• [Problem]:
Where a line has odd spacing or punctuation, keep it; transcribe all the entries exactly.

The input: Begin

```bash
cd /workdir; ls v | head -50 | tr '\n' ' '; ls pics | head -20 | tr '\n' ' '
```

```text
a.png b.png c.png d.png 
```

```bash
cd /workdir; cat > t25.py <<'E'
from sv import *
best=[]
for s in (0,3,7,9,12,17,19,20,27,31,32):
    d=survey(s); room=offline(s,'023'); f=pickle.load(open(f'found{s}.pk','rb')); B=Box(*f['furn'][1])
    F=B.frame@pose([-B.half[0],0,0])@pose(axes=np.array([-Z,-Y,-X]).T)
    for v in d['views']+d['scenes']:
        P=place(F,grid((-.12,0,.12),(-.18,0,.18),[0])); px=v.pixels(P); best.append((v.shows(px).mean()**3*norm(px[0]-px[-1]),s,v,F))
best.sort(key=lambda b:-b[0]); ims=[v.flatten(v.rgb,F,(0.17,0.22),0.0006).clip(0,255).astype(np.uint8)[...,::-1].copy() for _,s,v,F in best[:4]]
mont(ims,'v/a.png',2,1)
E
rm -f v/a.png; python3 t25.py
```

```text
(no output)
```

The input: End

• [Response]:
```bash
cd /workdir; ls v | head -50 | tr '\n' ' '; ls pics | head -20 | tr '\n' ' '
```

```text
a.png b.png c.png d.png 
```

```bash
cd /workdir; cat > t25.py <<'E'
from sv import *
best=[]
for s in (0,3,7,9,12,17,19,20,27,31,32):
    d=survey(s); room=offline(s,'023'); f=pickle.load(open(f'found{s}.pk','rb')); B=Box(*f['furn'][1])
    F=B.frame@pose([-B.half[0],0,0])@pose(axes=np.array([-Z,-Y,-X]).T)
    for v in d['views']+d['scenes']:
        P=place(F,grid((-.12,0,.12),(-.18,0,.18),[0])); px=v.pixels(P); best.append((v.shows(px).mean()**3*norm(px[0]-px[-1]),s,v,F))
best.sort(key=lambda b:-b[0]); ims=[v.flatten(v.rgb,F,(0.17,0.22),0.0006).clip(0,255).astype(np.uint8)[...,::-1].copy() for _,s,v,F in best[:4]]
mont(ims,'v/a.png',2,1)
E
rm -f v/a.png; python3 t25.py
```

```text
(no output)
```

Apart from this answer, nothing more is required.